I shuttled across to the west side and down to Penn Station. I had a layover of about 2 hours, and I checked my bags and went across Seventh into the building where the Mammoths have got their New York office. The office had a glass door with a lot of names wrote on it that I never heard of before, and I went in and seen a girl typewriter, and she smiled at me, and I said, “My name is Henry Wiggen,” and she said, “Yes, Mr. Wiggen. What can I do for you?”
“Nothing,” I said. “I just come to see what the office looked like.” I looked around. There was a big collection of pictures on the wall, a few baseball players but mostly a lot of men all dressed up sitting around the conference table, and there was a date wrote under each. The typewriter got up and disappeared out a back door, and soon she come back with a man, and he said, “Can I be of some help, Mr. Higgens?”
“Wiggen,” I said.
“Can I be of some help?” he said.
“I was just looking,” I said. “I am Henry Wiggen.” He give the typewriter a look of puzzlement, and she give him 1 back, and I figured they did not catch the name, and I told them again, and the man asked me what my business was, and I said I was a baseball player. “It is funny I do not strike no bell in your head,” I said, “for you have just signed me on. I am on my way down to Aqua Clara.”

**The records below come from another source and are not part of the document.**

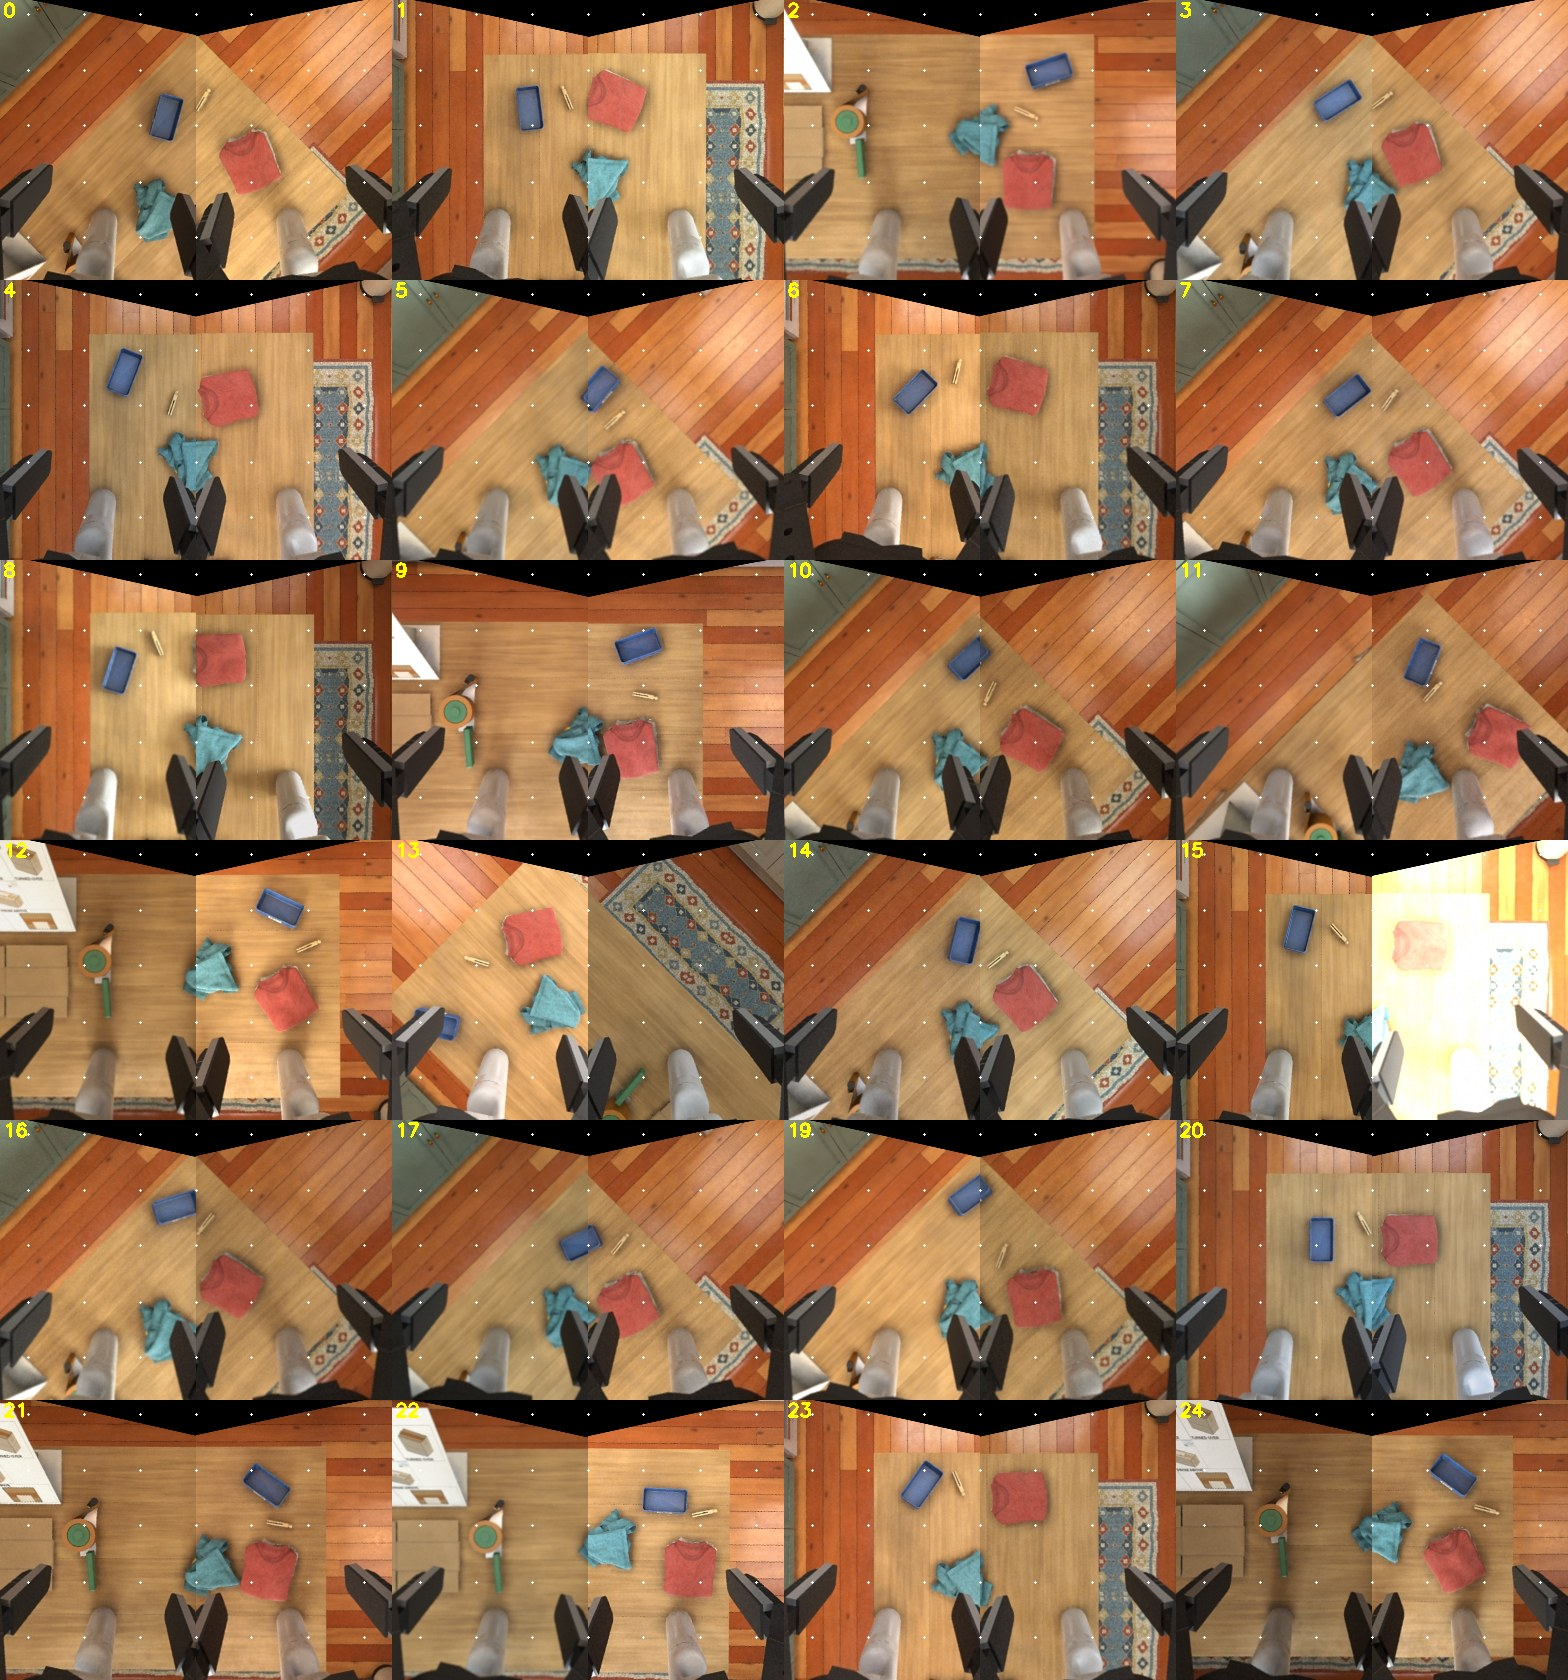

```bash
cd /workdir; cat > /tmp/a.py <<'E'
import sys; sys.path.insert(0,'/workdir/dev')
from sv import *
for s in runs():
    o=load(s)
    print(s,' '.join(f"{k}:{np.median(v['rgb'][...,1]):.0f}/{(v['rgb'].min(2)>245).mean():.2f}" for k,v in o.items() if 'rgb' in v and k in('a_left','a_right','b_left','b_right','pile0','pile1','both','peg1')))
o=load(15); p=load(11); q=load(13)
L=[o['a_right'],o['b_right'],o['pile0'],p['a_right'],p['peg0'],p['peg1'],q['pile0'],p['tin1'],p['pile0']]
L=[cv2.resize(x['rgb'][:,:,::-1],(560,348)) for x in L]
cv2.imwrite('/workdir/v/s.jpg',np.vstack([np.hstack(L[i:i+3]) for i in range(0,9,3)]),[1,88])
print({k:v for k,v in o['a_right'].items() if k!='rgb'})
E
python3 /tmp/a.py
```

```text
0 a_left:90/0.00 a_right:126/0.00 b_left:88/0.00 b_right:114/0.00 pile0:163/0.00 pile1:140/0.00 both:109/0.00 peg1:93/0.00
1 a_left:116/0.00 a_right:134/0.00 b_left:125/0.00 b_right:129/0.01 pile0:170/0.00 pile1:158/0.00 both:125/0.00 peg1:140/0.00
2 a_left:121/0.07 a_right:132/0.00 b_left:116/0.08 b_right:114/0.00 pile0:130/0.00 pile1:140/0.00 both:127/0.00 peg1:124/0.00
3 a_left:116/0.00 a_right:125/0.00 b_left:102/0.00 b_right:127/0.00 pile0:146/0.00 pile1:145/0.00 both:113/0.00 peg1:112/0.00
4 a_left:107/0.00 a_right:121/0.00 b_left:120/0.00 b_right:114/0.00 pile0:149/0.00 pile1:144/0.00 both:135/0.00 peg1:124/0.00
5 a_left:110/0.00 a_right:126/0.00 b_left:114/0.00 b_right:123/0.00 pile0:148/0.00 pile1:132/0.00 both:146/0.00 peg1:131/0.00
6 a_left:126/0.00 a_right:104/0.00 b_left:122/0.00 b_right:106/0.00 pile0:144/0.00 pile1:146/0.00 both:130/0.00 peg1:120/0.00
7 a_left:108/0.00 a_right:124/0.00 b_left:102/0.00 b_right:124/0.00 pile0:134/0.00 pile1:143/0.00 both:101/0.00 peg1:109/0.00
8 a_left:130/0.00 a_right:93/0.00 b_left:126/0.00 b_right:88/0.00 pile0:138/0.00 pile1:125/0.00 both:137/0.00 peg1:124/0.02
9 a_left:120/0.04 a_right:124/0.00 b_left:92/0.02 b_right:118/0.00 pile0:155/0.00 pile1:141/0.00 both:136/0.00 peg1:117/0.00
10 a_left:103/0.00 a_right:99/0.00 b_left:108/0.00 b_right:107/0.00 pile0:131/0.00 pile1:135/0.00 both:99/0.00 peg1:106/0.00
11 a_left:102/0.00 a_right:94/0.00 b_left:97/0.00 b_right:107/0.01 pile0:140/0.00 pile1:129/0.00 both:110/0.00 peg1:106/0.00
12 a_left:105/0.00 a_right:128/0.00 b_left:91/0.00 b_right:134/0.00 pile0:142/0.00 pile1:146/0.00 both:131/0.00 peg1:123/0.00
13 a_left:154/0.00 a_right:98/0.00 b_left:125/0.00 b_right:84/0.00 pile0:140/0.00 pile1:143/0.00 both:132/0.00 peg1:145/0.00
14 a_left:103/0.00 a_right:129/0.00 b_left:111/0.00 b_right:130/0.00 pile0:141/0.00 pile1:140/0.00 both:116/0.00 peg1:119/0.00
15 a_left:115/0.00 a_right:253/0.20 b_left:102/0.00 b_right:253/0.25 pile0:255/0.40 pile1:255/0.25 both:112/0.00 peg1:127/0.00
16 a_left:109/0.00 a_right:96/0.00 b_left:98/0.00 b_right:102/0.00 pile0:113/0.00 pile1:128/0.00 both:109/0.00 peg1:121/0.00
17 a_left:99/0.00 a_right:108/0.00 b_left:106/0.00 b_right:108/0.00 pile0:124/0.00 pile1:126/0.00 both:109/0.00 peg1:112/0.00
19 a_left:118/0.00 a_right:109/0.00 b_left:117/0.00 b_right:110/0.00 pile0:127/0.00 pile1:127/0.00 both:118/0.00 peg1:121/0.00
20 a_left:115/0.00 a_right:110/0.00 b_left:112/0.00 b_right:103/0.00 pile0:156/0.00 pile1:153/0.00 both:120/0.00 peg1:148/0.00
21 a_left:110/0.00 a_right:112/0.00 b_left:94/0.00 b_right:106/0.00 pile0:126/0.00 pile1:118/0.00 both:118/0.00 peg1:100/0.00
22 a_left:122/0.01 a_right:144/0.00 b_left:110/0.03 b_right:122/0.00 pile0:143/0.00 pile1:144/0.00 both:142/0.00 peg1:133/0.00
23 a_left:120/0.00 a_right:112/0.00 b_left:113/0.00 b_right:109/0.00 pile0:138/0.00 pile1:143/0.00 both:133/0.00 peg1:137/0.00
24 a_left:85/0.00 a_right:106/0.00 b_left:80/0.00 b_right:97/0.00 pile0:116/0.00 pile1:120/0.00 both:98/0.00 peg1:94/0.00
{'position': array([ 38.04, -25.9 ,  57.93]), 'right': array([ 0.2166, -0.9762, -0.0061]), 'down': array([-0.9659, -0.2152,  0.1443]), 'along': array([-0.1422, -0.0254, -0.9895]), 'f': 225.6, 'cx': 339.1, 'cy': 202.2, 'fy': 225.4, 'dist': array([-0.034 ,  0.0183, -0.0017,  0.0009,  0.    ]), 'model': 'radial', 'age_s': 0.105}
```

“Oh yes,” he said. “Of course, there are a great many young men.”
“But there is only 1 of me,” I said.
“That is undoubtably true,” he said, and he give the typewriter another look, and she begun to giggle. The man did not giggle. But he stood there like he was about to bust out laughing, and I said to them, “I would like to know what the joke is all about if you 2 clucks would have the common ordinary decency to tell me.”
“There is no joke,” said the man.
“Then why in hell are you laughing?” I said. “Does your underwear itch?”
“My underwear does not itch,” he said. “Nothing itches, and I ain’t laughing,” and now the girl begun to giggle louder and the man got all red in the face. “The reason I am laughing,” said the man, “is this,” and he went over to the wall where there was 3 green cabinets, and he begun to slide some drawers out as far as they would go, and he run his hand up and down the papers in the drawer. “Records,” he said. “Every 1 of these papers is a record on some kid that thinks he is another Joe DiMaggio or another Honus Wagner. They are just names. Your name is somewhere amongst them. How do we know who you are except just a name? You are but another name.”